Some QAV targets are bigger than a planet. They are a star system, “star stocks”. We don’t end up with many of those, because usually they are overvalued, but occasionally they turn up on our buy list (MQG, QAN, etc). They don’t just have an internal ecosystem, they have an entire solar system of value creation surrounding them.
Of course, not every business we invest in is a giant planet or star. Some are smaller, “cigar butt” types that have seen better days but are still generating some mass. Some are turn-arounds: businesses that have had some major challenges and had to re-invent their own physics.
But they still have cash. Either from regular operating activities or, in some cases, from selling off business units and cashing themselves up. I’m particularly thinking of TUSK, the company I did a pulled pork on this week for QAV America. An experienced management team will use that cash wisely and it will bring in even more mass.
Don’t Bet on Gas
On the other hand, the companies that get the most attention in the financial media are gas entities. You have the “Gas Giants” and you have the “Comets” racing through space. Gas giants are impressive to look at.
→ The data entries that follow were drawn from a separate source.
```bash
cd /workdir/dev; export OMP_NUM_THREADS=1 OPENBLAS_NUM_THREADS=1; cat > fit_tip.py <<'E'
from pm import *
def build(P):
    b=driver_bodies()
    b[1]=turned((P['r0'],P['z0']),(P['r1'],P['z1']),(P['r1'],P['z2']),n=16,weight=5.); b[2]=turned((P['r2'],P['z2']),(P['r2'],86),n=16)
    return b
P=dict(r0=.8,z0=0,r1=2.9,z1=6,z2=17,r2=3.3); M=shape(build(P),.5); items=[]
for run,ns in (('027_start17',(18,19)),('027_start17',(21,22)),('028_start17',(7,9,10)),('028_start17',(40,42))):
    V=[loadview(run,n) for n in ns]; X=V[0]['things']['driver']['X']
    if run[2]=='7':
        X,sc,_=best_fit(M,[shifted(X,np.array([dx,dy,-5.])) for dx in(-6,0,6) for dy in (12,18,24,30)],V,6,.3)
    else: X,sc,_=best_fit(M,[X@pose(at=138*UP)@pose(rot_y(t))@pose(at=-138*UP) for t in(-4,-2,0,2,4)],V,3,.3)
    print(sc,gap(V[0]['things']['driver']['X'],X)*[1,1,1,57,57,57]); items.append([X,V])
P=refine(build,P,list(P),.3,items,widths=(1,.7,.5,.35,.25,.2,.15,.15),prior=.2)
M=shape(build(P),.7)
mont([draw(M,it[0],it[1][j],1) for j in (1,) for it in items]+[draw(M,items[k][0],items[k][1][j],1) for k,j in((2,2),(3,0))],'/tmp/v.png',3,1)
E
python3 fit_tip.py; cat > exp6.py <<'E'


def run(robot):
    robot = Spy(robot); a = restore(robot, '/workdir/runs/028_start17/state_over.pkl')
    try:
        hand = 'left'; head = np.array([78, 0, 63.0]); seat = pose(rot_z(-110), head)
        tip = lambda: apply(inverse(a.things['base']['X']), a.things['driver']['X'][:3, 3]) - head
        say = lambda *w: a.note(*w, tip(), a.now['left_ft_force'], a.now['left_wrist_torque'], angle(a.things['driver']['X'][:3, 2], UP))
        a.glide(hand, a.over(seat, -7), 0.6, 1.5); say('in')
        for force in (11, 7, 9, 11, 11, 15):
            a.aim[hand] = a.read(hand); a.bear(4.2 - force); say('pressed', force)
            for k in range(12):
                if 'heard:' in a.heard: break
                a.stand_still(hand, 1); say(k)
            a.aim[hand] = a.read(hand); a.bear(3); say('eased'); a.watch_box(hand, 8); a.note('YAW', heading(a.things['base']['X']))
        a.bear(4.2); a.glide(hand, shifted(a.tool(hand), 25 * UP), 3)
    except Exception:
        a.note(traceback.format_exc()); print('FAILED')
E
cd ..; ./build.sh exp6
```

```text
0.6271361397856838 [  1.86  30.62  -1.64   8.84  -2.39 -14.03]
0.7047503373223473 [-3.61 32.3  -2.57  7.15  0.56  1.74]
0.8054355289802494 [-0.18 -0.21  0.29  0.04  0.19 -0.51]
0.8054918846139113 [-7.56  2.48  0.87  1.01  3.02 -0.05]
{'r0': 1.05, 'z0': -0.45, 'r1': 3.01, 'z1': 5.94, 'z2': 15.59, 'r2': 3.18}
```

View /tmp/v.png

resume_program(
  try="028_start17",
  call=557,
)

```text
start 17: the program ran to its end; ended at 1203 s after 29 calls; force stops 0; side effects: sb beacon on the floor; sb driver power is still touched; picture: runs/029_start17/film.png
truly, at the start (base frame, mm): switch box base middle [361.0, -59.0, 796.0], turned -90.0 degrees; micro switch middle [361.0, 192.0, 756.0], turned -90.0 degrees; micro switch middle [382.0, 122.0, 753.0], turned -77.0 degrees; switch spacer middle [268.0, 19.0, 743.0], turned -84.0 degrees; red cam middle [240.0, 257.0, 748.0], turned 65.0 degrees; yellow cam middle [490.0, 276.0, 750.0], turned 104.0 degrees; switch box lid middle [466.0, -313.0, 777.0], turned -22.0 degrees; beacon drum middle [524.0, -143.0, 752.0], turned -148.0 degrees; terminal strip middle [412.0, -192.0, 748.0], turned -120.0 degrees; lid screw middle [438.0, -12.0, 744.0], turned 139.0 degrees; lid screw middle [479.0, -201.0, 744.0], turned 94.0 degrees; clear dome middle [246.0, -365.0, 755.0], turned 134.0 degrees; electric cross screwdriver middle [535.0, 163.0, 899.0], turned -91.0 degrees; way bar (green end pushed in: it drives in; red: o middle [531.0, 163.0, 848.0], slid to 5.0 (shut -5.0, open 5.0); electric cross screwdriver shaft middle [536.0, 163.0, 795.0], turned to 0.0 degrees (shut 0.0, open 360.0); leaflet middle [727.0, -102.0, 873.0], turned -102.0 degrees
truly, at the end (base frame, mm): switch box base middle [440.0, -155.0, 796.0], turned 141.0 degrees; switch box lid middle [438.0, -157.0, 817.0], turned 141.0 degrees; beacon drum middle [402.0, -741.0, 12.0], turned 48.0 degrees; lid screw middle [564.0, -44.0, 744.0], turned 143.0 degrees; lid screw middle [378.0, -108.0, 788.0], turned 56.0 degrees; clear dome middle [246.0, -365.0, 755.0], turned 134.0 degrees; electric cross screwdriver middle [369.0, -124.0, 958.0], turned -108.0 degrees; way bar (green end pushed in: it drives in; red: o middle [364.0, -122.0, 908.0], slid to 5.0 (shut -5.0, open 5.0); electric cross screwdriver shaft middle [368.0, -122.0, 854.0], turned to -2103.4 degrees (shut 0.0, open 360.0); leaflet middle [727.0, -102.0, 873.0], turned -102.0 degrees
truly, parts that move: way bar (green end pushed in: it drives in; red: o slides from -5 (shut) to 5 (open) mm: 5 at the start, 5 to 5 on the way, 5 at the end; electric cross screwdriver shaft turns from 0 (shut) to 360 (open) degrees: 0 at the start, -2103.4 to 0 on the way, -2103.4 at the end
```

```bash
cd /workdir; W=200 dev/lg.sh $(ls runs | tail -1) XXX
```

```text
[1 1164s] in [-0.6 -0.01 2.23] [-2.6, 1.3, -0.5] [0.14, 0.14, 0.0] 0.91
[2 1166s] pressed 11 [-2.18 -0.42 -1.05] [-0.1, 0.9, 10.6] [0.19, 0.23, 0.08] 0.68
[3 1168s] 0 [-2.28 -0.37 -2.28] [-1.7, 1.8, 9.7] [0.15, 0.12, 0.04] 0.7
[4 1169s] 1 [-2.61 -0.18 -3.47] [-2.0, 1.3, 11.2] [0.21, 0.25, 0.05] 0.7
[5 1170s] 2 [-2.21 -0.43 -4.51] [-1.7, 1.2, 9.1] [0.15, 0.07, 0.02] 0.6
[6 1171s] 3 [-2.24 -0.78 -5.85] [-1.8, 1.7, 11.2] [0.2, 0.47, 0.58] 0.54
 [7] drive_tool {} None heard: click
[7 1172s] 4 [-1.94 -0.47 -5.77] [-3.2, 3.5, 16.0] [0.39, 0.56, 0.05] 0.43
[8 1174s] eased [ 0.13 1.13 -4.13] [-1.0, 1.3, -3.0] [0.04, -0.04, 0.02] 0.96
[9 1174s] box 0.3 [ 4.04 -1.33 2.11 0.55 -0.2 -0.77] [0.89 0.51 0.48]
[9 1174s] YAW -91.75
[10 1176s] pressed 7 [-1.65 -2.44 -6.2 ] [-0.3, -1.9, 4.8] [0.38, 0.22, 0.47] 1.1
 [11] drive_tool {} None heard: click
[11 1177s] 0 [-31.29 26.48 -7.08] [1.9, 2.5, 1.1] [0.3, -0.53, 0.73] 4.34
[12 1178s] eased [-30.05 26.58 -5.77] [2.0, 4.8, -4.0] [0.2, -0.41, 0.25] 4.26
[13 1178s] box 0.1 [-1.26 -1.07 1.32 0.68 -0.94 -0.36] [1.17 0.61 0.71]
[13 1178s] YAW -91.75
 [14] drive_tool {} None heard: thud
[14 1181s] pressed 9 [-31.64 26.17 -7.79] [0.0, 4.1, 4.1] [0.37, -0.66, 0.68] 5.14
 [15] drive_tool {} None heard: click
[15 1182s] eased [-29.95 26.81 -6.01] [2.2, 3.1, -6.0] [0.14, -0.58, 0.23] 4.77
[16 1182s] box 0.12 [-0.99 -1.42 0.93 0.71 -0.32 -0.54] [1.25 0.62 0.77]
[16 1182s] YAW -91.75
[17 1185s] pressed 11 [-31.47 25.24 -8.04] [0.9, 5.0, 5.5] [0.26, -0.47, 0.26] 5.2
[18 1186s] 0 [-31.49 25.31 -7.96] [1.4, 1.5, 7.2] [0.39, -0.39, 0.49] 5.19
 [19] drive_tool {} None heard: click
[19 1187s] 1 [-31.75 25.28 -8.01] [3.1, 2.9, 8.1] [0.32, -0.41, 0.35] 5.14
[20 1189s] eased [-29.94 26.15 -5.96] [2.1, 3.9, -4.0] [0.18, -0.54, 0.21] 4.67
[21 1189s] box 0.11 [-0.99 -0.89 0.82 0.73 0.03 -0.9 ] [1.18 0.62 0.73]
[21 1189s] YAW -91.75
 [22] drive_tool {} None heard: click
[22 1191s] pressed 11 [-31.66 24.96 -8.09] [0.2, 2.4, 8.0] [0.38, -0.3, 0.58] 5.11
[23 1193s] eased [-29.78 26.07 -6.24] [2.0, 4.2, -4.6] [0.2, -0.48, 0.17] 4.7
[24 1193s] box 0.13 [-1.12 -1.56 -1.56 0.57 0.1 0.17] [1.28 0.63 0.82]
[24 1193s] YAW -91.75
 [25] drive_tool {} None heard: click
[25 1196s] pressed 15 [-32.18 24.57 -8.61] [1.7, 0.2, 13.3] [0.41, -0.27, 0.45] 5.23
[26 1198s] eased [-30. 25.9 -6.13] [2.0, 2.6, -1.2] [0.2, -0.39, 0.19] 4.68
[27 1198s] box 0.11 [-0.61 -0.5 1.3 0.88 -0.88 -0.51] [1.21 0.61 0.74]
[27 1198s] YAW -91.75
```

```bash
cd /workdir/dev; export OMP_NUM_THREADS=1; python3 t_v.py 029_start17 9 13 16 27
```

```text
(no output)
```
They generate a lot of hype but haven’t developed any serious mass. Their share price is often predicated on predictions of future earnings, which are mostly gas. We struggle to justify the buy price when we look at their current intrinsic value (i.e. their actual mass).
At its peak in early 2021, Afterpay hit a market cap of around ~$39 billion AUD while reporting revenue of ~$920M and without being profitable. Their valuation was entirely based on “we’ll monetise this user base eventually”. Classic gas giant. Huge, impressive-looking, but the price was all predictions about future dominance in BNPL, not current cash generation. Square (now Block) bought them for $29B USD in 2021, and the acquisition has been (let’s say) underwhelming for Block’s shareholders.
In the American market, WeWork was valued at $47B in 2019 despite never turning a profit. Presented itself as a tech company when it was really just a real estate sublease business haemorrhaging cash.
Even genuine stars can be overvalued. The Mag7 companies generate real mass, but their stock prices have inflated into gas clouds: trading at P/Es of 25-46 when our value approach typically targets much lower multiples. We’re not paying $46 for $1 of current earnings, no matter how bright the star.
Nobody knows for sure if the future will come to pass. The analysts are just guessing (or… gassing).
Then you have the Comets. A comet is a smaller, fast-moving icy body that warms up and begins to release gases when passing close to the Sun: a process called “outgassing.” They look spectacular. They are pretty and we wish upon them at night. But investing isn’t about wishing. It’s about science. It’s about finding mass, not betting on gas.
And don’t even get me started on Crypto. If Future Earnings are Gas, Crypto is Plasma. It’s the fourth state of matter: high-energy, electrically charged, and completely lacking a fixed shape or “Rest Mass.” It looks like a sun while the social “heat” is high, but it has no internal gravity to hold it together. When the market heat turns off, the plasma doesn’t just shrink: it vanishes back into the vacuum. You can’t land a ship on plasma… but you might get burned.

The Event Horizon
While a lot of companies we invest in continue to grow in mass every year (see KOV, up nearly 400% since we bought into them in 2020), sometimes companies we invest in disappear.
When a star becomes dense enough, it creates a Singularity: it collapses in on itself and becomes a black hole. The star disappears. When a company becomes dense enough (meaning the value is high but the price is low), it can also disappear.
Quite often, this takes the form of an acquisition or privatisation. We see that happen with a lot of QAV stocks. AHX was suspended last week after a takeover approval and PPM surged this week on a buy-out bid. In these situations, we tend to do quite well, as the Singularity takes the form of a rapid re-rating of the price.
Alternatively, a company might descend into high entropy: chaos and bad decisions that burn through its cash. That kind of system doesn’t become a black hole, it just becomes a dead planet and delists. That’s usually not a good outcome for investors and it’s why we need to understand our escape velocity, our Sell Triggers (3PTL, Rule 1, etc).
So we’re like Captain Kirk and the Enterprise. We’re out there searching for systems with a lot of mass. We zoom on past the gas giants, the comets, the major stars and the balls of hot plasma, acknowledging how pretty they are to star-gazers, but not deeming them worthy to land on. We’re going to land on planets with a lot of mass and maybe meet a nice green alien lady to talk to. Just be careful of the Tribbles.
STOCK ANALYSIS OF THE WEEK
We are still in “Reporting Season”, and there’s still been nothing on my buy list this week that has reported yet, so I’m still in waiting mode.
For edition 8 of the U.S. Light member email, I did an analysis of Mammoth Energy Services (TUSK). U.S. Light and Club members can read it here. We’re also talking about it in more detail on the U.S. episode this week. It’s a pretty crazy story involving hurricanes, bribery of federal officials, executives going to prison and nepotism. I swear the companies on our American buy list have much more interesting stories…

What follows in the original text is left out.